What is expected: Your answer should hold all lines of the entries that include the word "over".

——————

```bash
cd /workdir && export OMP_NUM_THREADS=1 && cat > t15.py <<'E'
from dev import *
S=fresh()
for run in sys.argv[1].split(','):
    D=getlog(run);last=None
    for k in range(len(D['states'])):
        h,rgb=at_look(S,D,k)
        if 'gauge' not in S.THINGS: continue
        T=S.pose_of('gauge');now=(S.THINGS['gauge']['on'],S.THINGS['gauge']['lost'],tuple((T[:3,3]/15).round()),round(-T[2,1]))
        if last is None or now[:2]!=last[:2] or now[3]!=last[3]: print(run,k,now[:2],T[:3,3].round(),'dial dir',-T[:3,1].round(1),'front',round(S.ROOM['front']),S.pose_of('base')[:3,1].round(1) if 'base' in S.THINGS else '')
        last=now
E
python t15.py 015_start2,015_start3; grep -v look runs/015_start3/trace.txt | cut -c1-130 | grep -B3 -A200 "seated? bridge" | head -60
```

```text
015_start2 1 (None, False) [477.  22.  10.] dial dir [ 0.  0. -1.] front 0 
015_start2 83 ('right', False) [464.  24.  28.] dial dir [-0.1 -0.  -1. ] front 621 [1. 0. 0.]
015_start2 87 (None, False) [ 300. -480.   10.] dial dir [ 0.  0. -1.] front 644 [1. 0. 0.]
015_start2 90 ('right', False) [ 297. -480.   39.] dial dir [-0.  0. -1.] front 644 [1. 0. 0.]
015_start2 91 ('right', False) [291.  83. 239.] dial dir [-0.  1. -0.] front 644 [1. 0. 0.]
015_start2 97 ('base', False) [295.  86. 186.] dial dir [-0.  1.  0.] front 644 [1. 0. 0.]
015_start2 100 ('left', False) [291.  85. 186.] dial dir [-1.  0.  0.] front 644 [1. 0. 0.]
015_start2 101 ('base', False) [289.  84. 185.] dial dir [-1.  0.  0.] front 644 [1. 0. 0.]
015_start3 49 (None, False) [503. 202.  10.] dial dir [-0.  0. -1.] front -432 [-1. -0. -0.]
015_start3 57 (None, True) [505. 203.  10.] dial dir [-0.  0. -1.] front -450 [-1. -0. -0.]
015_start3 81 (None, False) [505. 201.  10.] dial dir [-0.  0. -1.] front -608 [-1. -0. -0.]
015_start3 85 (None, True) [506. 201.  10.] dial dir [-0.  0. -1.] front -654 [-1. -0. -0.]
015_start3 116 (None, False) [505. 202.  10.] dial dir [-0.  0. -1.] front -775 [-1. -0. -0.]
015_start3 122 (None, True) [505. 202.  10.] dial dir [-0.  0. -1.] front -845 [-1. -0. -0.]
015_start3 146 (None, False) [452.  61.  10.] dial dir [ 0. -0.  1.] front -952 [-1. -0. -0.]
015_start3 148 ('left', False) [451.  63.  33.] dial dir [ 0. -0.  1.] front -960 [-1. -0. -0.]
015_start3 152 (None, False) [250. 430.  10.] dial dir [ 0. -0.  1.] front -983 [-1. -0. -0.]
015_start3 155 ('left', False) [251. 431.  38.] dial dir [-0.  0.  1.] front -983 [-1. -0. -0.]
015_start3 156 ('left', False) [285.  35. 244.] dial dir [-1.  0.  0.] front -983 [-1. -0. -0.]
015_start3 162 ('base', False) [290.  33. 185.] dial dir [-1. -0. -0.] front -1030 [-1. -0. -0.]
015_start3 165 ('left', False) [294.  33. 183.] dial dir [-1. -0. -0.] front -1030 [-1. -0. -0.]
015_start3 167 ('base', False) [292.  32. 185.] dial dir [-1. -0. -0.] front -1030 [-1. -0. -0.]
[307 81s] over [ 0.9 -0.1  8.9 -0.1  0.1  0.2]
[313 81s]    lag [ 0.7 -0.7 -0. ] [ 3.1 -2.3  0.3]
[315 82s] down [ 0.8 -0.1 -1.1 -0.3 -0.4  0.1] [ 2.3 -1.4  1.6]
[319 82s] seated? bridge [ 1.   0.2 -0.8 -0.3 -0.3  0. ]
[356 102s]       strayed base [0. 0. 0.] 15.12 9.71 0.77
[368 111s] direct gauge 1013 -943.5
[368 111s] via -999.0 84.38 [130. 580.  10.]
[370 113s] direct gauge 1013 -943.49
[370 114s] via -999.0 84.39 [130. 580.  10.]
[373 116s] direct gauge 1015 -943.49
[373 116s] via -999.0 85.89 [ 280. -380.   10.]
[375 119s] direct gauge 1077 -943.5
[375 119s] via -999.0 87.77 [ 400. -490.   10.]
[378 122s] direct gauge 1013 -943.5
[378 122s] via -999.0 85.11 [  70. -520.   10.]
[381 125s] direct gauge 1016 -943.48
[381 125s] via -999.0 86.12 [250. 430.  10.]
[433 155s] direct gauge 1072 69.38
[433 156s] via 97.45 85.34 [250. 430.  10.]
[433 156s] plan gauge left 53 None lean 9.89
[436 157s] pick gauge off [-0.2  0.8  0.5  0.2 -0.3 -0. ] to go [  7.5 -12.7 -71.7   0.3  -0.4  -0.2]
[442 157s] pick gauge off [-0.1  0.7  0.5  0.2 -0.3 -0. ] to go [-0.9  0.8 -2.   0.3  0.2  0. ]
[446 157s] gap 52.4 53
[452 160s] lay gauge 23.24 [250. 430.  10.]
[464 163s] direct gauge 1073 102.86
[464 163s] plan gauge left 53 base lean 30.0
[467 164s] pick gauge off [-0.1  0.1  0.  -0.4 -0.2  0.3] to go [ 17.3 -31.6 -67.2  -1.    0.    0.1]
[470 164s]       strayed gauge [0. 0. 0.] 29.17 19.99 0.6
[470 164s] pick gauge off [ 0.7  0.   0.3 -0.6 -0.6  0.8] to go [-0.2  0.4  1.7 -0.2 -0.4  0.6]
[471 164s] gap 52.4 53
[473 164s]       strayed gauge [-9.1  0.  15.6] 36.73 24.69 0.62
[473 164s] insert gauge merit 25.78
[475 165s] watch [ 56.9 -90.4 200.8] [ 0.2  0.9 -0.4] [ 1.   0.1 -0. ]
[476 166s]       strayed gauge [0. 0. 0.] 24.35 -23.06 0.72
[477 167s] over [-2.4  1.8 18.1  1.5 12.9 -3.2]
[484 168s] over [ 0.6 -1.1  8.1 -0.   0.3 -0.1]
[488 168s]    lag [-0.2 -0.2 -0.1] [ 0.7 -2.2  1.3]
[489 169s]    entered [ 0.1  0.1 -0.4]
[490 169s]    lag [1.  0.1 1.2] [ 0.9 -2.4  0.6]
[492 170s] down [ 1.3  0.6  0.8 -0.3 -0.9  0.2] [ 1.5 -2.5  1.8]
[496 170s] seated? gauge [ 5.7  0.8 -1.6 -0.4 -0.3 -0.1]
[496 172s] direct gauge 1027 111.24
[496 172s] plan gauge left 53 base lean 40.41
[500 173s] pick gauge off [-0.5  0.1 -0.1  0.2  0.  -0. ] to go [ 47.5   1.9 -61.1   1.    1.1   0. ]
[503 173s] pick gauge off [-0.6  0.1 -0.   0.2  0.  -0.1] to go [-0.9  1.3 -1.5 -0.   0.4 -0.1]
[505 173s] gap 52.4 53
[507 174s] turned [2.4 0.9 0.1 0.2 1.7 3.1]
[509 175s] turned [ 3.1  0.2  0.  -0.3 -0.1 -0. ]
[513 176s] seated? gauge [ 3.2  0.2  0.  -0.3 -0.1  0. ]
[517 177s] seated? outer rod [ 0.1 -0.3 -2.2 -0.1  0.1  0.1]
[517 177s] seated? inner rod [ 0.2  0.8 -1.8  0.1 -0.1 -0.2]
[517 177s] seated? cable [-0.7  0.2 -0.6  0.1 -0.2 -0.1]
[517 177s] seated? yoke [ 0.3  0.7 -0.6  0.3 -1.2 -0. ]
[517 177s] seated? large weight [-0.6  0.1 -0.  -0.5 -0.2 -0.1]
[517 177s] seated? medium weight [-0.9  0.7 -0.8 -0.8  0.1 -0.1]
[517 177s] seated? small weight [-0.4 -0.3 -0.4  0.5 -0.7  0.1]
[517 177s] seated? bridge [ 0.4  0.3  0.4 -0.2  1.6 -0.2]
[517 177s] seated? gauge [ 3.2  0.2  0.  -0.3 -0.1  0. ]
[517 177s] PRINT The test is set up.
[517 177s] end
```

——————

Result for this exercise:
[307 81s] over [ 0.9 -0.1  8.9 -0.1  0.1  0.2]
[477 167s] over [-2.4  1.8 18.1  1.5 12.9 -3.2]
[484 168s] over [ 0.6 -1.1  8.1 -0.   0.3 -0.1]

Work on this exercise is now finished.